Julian Borger in Vienna
Friday February 23, 2007


Much of the intelligence on Iran's nuclear facilities provided to UN inspectors by American spy agencies has turned out to be unfounded, according to diplomatic sources in Vienna.

The claims, reminiscent of the intelligence fiasco surrounding the Iraq war, coincided with a sharp increase in international tension as the International Atomic Energy Agency (IAEA) reported that Iran was defying a UN security council ultimatum to freeze its nuclear programme.

That report, delivered to the security council by the IAEA director general, Mohamed ElBaradei, sets the stage for a fierce international debate on the imposition of stricter sanctions on Iran, and raises the possibility that the US might resort to military action against Iranian nuclear sites.

At the heart of the debate are accusations, spearheaded by the US, that Iran is secretly trying to develop nuclear weapons. However, most of the tip-offs about supposed secret weapons sites provided by the CIA and other US intelligence agencies have led to dead ends when investigated by IAEA inspectors, according to informed sources in Vienna.

"Most of it has turned out to be incorrect," said a diplomat at the IAEA with detailed knowledge of the agency's investigations. "They gave us a paper with a list of sites. [The inspectors] did some follow-up, they went to some military sites, but there was no sign of [banned nuclear] activities."

"Now [the inspectors] don't go in blindly. Only if it passes a credibility test."

One particularly contentious issue concerned records of plans to build a nuclear warhead, which the CIA said it found on a stolen laptop computer supplied by an informant inside Iran. In July 2005, US intelligence officials showed printed versions of the material to IAEA officials, who judged it to be sufficiently specific to confront Iran.

Tehran rejected the material as forgeries and there are still reservations about its authenticity in the IAEA, according to officials with knowledge of the internal debate inside the agency.

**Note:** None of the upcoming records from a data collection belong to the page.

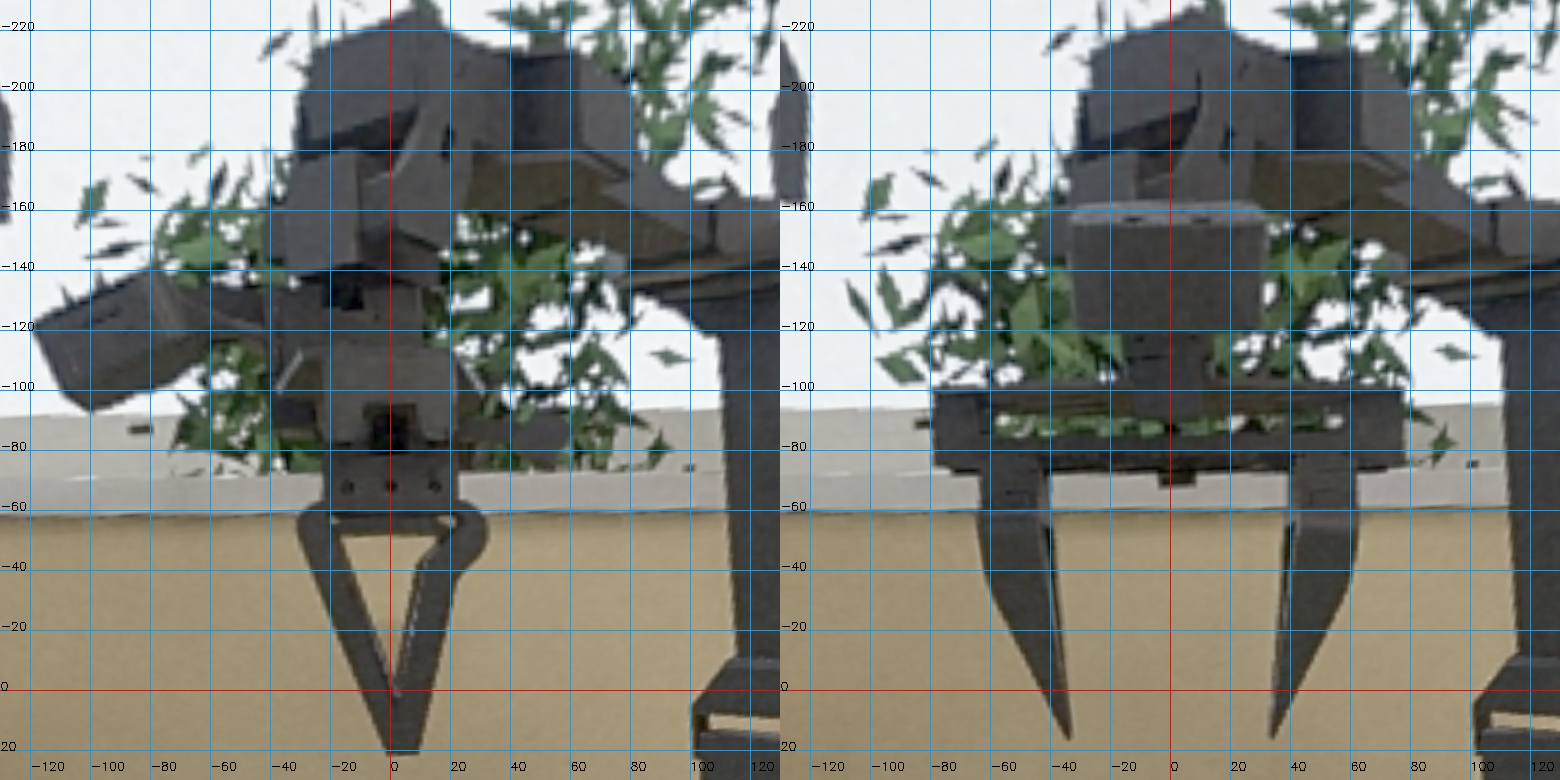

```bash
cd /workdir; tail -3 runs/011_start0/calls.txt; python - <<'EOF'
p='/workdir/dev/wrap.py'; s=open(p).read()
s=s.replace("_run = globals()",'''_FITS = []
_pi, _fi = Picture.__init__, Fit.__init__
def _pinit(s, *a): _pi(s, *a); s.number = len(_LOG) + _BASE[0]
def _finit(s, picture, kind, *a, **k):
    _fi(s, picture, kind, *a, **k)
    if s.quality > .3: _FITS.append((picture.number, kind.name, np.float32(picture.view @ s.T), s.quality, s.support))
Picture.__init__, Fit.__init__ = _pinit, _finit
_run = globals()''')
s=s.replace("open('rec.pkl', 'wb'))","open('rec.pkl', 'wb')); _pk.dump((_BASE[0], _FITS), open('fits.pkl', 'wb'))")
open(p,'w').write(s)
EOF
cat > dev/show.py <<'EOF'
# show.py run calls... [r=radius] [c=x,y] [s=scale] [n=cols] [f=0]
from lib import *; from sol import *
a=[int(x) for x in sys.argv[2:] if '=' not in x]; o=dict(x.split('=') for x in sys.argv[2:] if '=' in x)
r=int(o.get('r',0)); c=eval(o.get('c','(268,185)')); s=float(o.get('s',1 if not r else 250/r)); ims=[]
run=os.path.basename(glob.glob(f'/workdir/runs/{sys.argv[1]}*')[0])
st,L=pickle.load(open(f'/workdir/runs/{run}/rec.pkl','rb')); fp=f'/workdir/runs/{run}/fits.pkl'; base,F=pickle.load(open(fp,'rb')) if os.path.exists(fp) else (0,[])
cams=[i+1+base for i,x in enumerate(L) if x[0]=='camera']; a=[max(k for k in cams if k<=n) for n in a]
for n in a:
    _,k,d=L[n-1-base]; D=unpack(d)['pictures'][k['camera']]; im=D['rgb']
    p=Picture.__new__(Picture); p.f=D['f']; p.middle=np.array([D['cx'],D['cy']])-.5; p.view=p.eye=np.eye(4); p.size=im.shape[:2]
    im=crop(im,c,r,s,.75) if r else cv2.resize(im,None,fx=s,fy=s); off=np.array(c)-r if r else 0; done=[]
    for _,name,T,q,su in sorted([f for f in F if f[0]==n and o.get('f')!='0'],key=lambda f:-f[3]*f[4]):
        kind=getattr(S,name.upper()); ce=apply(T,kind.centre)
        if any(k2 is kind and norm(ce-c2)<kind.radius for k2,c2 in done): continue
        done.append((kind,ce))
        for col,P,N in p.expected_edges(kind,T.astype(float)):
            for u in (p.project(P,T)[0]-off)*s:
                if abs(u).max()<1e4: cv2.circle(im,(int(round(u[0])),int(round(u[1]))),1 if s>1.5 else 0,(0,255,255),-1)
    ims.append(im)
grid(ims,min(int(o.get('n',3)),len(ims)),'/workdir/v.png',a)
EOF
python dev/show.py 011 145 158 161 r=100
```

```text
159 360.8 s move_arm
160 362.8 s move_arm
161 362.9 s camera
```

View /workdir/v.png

"First of all, if you have a clandestine programme, you don't put it on laptops which can walk away," one official said. "The data is all in English which may be reasonable for some of the technical matters, but at some point you'd have thought there would be at least some notes in Farsi. So there is some doubt over the provenance of the computer."

IAEA officials do not comment on intelligence passed to the watchdog agency by foreign governments, saying all such assistance is confidential.

A western counter-proliferation official accepted that intelligence on Iran had sometimes been patchy but argued that the essential point was Iran's failure to live up to its obligations under the non-proliferation treaty.

"I take on board on what they're saying, but the bottom line is that for nearly 20 years [the Iranians] were violating safeguards agreements," the official said. "There is a confidence deficit here about the regime's true intentions."

That deficit will be deepened by yesterday's IAEA report. It concluded bluntly: "Iran has not suspended its enrichment related activities", in defiance of a December UN ultimatum to stop. The report noted that Iran had continued with the operation of a pilot enrichment plant.

Furthermore, the report said that Iran had informed the agency of its plan to install 18 arrays, or cascades, of 164 centrifuges in an underground plant by May - a total of nearly 3,000. At the moment, Iran's centrifuges are being used to make low-enriched uranium, but if they were switched to making highly enriched, weapons-grade uranium, they could produce enough for a bomb in less than a year.

Dr ElBaradei's report said that Iran had so far not agreed to the IAEA installing remote monitoring devices in the enrichment plant to keep constant tabs on what the Iranians were doing with them.

Furthermore, the IAEA still has a string of questions about the Iranian programme that remain unanswered. Until they are, the agency will not give Iran a clear bill of health.

One of the "outstanding issues" listed in yesterday's report involves a 15-page document that appears to have been handed to IAEA inspectors by mistake in October 2005. That document roughly describes how to make hemispheres of enriched uranium, for which the only known use is in nuclear warheads. Iran has yet to present a satisfactory explanation of how and why it has the document.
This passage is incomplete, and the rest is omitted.